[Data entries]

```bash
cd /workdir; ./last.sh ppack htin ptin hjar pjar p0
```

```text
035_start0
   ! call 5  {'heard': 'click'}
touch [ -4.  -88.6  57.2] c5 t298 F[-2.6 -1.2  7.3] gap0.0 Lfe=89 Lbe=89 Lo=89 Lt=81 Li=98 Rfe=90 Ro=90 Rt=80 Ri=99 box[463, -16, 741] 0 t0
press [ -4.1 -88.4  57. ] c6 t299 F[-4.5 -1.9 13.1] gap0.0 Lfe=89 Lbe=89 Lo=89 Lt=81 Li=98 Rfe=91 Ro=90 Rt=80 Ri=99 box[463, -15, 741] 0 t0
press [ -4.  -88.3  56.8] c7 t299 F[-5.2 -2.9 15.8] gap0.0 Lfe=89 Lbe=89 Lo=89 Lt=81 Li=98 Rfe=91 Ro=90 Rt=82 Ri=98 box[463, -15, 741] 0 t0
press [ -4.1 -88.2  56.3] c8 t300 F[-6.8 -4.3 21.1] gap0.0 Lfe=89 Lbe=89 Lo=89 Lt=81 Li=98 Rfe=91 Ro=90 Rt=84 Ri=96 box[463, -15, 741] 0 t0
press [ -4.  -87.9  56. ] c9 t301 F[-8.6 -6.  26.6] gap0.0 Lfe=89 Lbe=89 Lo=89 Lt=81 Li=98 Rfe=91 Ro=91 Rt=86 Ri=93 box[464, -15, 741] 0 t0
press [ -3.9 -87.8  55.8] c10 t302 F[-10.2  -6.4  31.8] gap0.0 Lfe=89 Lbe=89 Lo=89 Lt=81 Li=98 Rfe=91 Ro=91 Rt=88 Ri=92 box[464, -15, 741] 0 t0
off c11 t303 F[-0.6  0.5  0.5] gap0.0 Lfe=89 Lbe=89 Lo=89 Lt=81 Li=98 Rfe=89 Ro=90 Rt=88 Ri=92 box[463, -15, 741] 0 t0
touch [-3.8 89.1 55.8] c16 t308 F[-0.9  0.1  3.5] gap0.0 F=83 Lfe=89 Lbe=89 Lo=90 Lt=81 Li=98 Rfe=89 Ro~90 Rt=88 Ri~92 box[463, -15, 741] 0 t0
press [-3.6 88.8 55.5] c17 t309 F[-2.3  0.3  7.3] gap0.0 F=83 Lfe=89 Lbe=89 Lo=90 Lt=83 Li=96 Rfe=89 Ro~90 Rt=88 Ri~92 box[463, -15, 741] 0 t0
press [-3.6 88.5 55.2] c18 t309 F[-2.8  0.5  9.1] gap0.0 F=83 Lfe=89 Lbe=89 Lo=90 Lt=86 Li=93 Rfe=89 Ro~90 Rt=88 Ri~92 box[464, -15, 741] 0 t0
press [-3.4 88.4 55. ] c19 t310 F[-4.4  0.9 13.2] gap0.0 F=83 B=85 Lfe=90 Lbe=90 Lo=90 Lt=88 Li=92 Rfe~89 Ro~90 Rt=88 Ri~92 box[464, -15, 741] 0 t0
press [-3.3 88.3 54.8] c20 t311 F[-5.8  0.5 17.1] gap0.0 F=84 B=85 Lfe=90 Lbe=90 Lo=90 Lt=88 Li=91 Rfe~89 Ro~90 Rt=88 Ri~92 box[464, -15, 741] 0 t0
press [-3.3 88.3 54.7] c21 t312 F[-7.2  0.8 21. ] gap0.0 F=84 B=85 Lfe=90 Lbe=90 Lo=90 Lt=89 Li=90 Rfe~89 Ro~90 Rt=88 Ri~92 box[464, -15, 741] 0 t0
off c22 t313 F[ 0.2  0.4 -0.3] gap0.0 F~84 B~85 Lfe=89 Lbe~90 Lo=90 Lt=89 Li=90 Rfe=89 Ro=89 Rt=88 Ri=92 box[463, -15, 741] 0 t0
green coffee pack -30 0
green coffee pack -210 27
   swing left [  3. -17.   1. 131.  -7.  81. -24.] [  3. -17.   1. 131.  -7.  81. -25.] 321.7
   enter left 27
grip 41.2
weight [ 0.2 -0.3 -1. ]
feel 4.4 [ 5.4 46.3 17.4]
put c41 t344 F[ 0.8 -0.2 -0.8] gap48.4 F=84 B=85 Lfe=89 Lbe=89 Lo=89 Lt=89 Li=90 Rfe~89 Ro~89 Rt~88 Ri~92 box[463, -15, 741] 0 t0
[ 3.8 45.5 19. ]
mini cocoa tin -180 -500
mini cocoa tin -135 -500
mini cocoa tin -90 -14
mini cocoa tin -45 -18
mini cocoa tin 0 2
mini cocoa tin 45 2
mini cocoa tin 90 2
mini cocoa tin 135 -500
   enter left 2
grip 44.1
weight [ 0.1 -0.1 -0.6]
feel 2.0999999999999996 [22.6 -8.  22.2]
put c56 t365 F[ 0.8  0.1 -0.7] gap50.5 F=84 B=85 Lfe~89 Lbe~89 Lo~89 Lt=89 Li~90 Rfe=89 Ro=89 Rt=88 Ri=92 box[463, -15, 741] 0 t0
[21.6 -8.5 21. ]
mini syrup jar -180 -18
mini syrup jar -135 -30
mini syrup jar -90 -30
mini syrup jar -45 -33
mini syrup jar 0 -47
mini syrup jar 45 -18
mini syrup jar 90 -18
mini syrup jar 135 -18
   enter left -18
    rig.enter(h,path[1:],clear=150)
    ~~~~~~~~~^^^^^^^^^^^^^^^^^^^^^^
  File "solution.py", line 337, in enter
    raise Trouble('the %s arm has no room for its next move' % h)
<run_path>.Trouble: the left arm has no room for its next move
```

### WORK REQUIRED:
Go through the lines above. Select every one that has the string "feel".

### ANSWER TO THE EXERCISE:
feel 4.4 [ 5.4 46.3 17.4]
feel 2.0999999999999996 [22.6 -8.  22.2]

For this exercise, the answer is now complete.